Intelligent instruction-following robots capable of improving from autonomously collected experience have the potential to transform robot learning: instead of collecting costly teleoperated demonstration data, large-scale deployment of fleets of robots can quickly collect larger quantities of autonomous data that can collectively improve their performance. However, autonomous improvement requires solving two key problems: (i) fully automating a scalable data collection procedure that can collect diverse and semantically meaningful robot data and (ii) learning from non-optimal, autonomous data with no human annotations. To this end, we propose a novel approach that addresses these challenges, allowing instruction-following policies to improve from autonomously collected data without human supervision. Our framework leverages vision-language models to collect and evaluate semantically meaningful experiences in new environments, and then utilizes a decomposition of instruction following tasks into (semantic) language-conditioned image generation and (non-semantic) goal reaching, which makes it significantly more practical to improve from this autonomously collected data without any human annotations. We carry out extensive experiments in the real world to demonstrate the effectiveness of our approach, and find that in a suite of unseen environments, the robot policy can be improved 2x with autonomously collected data. We open-source the code for our semantic autonomous improvement pipeline, as well as our autonomous dataset of 30.5K trajectories collected across five tabletop environments.
Paper Structure (33 sections, 1 equation, 6 figures, 6 tables)
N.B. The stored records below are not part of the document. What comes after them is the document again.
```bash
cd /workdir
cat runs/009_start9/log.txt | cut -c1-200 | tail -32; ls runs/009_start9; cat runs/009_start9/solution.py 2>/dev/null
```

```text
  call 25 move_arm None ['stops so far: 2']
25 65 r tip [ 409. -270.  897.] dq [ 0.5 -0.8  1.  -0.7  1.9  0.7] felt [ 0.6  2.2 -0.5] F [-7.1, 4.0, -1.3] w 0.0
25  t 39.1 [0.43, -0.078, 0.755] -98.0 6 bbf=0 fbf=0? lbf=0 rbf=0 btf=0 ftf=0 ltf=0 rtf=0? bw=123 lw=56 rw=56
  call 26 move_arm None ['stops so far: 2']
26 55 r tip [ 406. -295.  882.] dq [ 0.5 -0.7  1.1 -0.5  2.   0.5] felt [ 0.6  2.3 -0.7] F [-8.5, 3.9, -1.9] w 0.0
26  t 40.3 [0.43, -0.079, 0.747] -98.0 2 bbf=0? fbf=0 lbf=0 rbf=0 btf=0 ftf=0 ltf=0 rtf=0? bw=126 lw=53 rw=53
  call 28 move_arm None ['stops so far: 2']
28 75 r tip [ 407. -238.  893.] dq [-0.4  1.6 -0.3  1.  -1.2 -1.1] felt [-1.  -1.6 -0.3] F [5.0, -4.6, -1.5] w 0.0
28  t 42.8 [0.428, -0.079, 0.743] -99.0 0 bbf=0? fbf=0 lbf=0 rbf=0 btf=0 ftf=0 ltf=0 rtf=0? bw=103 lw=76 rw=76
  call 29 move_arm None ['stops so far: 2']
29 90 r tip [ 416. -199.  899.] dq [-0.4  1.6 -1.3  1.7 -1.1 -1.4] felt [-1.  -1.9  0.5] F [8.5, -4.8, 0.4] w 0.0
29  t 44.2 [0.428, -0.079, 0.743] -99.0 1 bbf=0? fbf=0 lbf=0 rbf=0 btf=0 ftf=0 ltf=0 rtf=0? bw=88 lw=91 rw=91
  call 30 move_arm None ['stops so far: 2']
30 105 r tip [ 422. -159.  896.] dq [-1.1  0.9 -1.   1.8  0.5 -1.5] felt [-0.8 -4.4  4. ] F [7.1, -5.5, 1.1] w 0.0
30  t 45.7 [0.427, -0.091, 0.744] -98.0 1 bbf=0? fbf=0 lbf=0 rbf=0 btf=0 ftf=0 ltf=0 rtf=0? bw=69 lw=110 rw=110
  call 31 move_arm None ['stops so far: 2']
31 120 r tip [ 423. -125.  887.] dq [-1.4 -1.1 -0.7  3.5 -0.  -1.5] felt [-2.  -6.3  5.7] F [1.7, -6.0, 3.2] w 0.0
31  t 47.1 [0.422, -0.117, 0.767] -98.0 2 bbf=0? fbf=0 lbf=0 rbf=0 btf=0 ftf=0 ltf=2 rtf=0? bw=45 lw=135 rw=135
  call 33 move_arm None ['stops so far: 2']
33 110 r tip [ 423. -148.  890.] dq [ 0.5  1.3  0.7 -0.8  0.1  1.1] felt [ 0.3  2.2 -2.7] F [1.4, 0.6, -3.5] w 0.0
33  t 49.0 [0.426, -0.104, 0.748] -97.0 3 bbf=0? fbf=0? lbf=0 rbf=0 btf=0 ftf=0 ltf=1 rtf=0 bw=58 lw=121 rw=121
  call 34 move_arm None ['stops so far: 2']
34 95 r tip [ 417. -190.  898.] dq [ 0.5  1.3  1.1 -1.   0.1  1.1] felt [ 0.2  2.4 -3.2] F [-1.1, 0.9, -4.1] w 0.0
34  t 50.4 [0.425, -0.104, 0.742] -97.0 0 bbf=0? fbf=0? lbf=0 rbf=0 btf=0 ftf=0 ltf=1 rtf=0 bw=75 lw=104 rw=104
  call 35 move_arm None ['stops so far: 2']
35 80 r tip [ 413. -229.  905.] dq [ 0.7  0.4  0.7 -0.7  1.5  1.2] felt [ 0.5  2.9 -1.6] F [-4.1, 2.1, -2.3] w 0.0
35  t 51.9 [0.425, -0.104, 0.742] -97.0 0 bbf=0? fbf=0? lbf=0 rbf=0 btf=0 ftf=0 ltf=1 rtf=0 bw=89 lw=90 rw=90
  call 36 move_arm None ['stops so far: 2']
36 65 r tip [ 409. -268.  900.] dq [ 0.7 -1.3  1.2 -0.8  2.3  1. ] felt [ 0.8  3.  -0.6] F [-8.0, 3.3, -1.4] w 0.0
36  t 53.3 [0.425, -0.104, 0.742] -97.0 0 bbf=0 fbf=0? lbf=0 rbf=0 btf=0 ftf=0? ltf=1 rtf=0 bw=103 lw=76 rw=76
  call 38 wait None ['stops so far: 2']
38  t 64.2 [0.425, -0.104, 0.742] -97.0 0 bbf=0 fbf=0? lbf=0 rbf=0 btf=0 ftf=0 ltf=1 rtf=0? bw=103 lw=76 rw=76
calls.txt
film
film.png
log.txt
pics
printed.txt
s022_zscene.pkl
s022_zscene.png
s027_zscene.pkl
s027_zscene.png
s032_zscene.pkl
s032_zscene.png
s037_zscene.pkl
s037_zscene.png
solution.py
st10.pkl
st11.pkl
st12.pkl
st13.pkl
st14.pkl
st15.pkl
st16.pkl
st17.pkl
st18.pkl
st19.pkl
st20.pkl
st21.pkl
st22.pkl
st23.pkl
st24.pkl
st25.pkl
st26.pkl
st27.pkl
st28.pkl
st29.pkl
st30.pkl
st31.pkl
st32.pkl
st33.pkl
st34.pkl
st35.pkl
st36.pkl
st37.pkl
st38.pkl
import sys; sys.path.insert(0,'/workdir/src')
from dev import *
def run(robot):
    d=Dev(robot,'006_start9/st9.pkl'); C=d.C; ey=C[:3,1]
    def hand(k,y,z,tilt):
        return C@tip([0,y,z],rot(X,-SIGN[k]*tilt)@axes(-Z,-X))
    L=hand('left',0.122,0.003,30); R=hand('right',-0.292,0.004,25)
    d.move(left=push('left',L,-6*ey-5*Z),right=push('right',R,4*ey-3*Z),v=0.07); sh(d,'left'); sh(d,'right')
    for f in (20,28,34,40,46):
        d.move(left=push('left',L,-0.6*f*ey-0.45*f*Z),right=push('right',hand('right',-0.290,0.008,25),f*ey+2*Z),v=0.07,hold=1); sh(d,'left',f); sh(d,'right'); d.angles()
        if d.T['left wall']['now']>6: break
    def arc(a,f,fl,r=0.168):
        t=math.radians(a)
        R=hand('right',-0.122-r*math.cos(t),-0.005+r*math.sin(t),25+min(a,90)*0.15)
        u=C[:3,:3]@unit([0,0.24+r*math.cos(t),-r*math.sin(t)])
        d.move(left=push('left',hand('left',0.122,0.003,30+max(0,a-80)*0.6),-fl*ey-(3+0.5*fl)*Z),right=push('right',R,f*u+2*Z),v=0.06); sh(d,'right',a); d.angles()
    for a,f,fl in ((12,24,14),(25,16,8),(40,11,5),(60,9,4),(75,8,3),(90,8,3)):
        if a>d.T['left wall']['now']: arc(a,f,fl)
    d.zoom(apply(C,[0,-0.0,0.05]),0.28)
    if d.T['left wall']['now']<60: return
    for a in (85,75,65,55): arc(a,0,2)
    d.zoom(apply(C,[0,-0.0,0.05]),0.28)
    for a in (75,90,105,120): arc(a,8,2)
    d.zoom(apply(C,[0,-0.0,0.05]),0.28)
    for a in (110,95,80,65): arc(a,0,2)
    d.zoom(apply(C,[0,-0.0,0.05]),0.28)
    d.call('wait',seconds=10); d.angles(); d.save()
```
This paper contains 33 sections, 1 equation, 6 figures, 6 tables.

Figures (6)

  • Figure 1: We introduce SOAR, an approach to autonomously improve instruction following policies by leveraging foundation models for large-scale autonomous data collection and self-improvement with no human in the loop. SOAR imports Internet-scale knowledge from pre-trained Vision-Language Models and image-editing Diffusion Models to guide autonomous data collection, and enables policy-improvement with a self-supervised objective on the autonomous data. We make available the $30.5$K autonomous trajectories collected with SOAR in SOAR-dataset.
  • Figure 2: Overview of the SOAR autonomous improvement pipeline: First, we equip the robot with a set of basic skill by pre-training. Then, we deploy the pre-trained policy on a fleet of five robots to autonomously collect data, with a VLM proposing viable language tasks to practice. Specifically, the language task is turned into a subgoal image via an pre-trained image-editing diffusion model, and the robot executes a goal-conditioned policy. Finally, we use a VLM to label success information of the collected trajectories, and train the policy using this data, resulting in improvement.
  • Figure 3: Trajectory rollout with decomposed language-conditioned policy: The VLM proposes a meaningful language task given the observation of the environment, and this language instruction is used to generate a subgoal image via an image-editing diffusion model. The goal-conditioned policy then tries to achieve a sequence of 5 subgoals (only 3 visualized here) each with $20$ steps. Finally, the VLM determines if the language instruction has been achieved at the end of a trajectory.
  • Figure 4: Across the five unique robot workspaces for the five WidowX robots, there are 10 different scenes, each scene corresponding to a distinct set of manipulatable objects available, and each scene supporting many different tasks that can be executed. 8 scenes support pick-and-place tasks, 1 supports drawer opening and closing, and 1 supports deformable cloth manipulation.
  • Figure 5: Autonomous improvement results in each scene: for all $10$ scenes, training on scene-specific autonomous data helps to significantly improve performance over the pre-trained policy. On average, the pre-trained policy has a success rate of $28\%$ and the improved policy has success rate $57\%$.